Tenemos cosas parecidas, pero llegamos a ellas por caminos diferentes. A mí me cuesta dar marcha atrás porque suelo pensarme mucho las cosas antes de hacerlas. Suelo dejar que lleguen hasta el final antes de largarme. Al personaje le cuesta igual, pero porque es un cabezón recalcitrante. Y eso no es lo mismo. No me gusta demasiado el tipo en líneas generales, pero sí me gusta mantenerle cerca. Me hace la vida mucho más fácil. A veces es una ayuda de cojones poder cambiarme en él cuando algo no me gusta demasiado. A veces a él le gusta meterse en mi cabeza porque tengo una comprensión mucho menos impulsiva de las cosas. No sé si mejor o peor, pero menos cambiante.

Cuando Lore se piró hace un montón de años el anticuario (responsable del inventario del museo de metralla, director adjunto al adjunto de dirección) nació y lo hizo para siempre, pese a las veces que he querido matarle. Porque el tipo, en medio de la ruina en la que yo estaba metido, era el puto amo. Y no lo era porque fuera el mejor o porque follara constantemente, sino porque supo transformar todo ese dolor en un montón de texto significativo, en un huevo de canciones y en cuadernos y cuadernos de poemas que, pese a los años que han pasado, me siguen gustando. Y eso es mucho. Eso es más que mucho. Eso es casi demasiado. Ese tipo tuvo el valor para escribir cosas y cosas que yo hubiera encerrado bajo mil llaves hasta el fin de la eternidad o mucho más. Cosas que yo no quería ver ni cuando estaban sucediendo.

Ese tipo me estaba salvando, porque lo estaba echando todo fuera. Él sí era capaz de hablar de ello.

Pero ese tipo no es yo.

Ni siquiera el que está escribiendo ésto es yo del todo.

Nadie debería tomarse esto en serio, excepto entre líneas. Esto es mentira. Cojo un montón de cosas de la realidad, por supuesto, pero simplemente porque me ayudan a decir lo que quiero decir. No hablan de mí mismo más allá del nivel semántico. Muestran lo que yo quiero mostrar acerca de la tela que lo entreteje todo. Este museo habla de mí, por supuesto, pero no en lo que sucede, sino en el fondo de lo que sucede. En la idea.
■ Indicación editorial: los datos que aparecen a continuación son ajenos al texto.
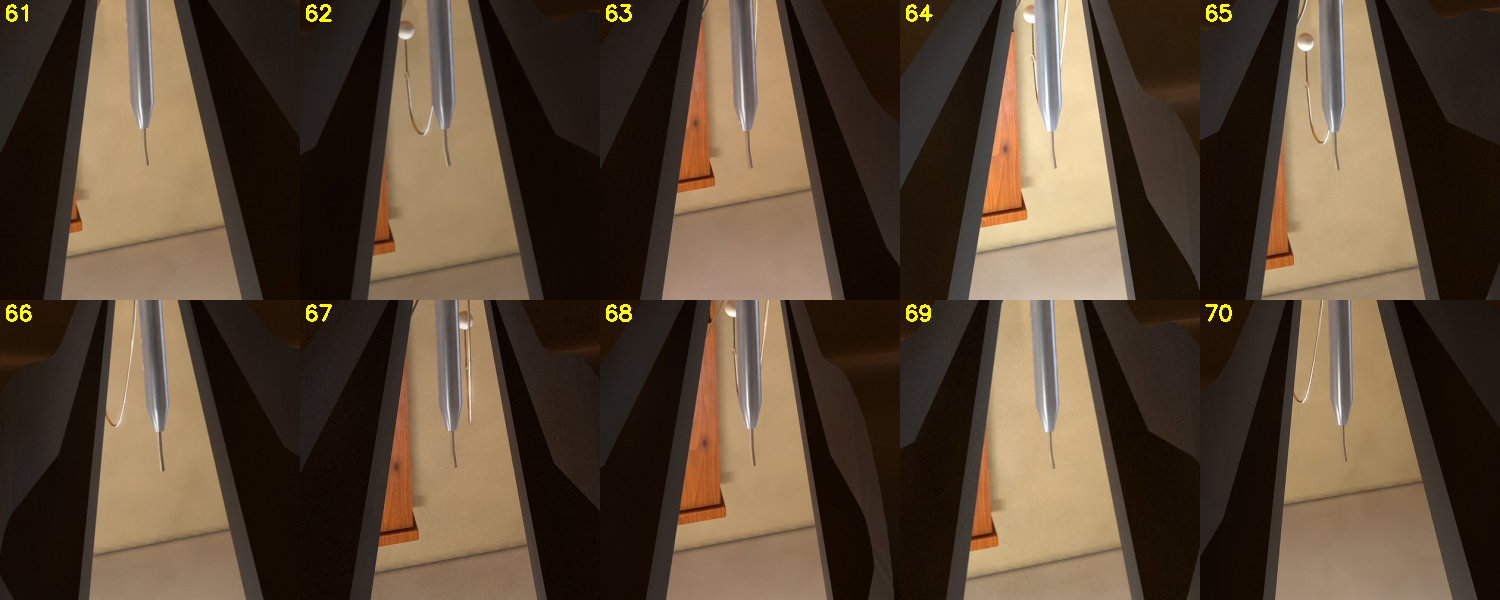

Me gustaría dejar esto claro de una vez y para siempre: podéis sentir cariño, pena, empatía, dolor, alegría, amor, idiotez, odio por el tipo que escribe. Está bien hacerlo. Pero el tipo que escribe no existe. No lo hará. No lo ha hecho nunca. No va a hacerlo mañana. No se va a despertar mañana y va a hacerse un café con tostadas. El tipo que existe lo tiene todo menos existencia. Es un vacío en la pared que sólo se nota cuando quitas el cuadro, cuando le llamas por su nombre.

Cuando le llamas por su nombre.

Ese tío, que vivió cosas tan grandes y supo contarlas todas, no existió nunca. Es el reflejo de un reflejo que da la distancia suficiente como para poder escribir de la vida sin perderla. Es la sombra que se ata a mis pies y que es lo único que permanece constante cuando tengo que echarme la siesta, sobrepasado, enfermo y cansado. Agotado.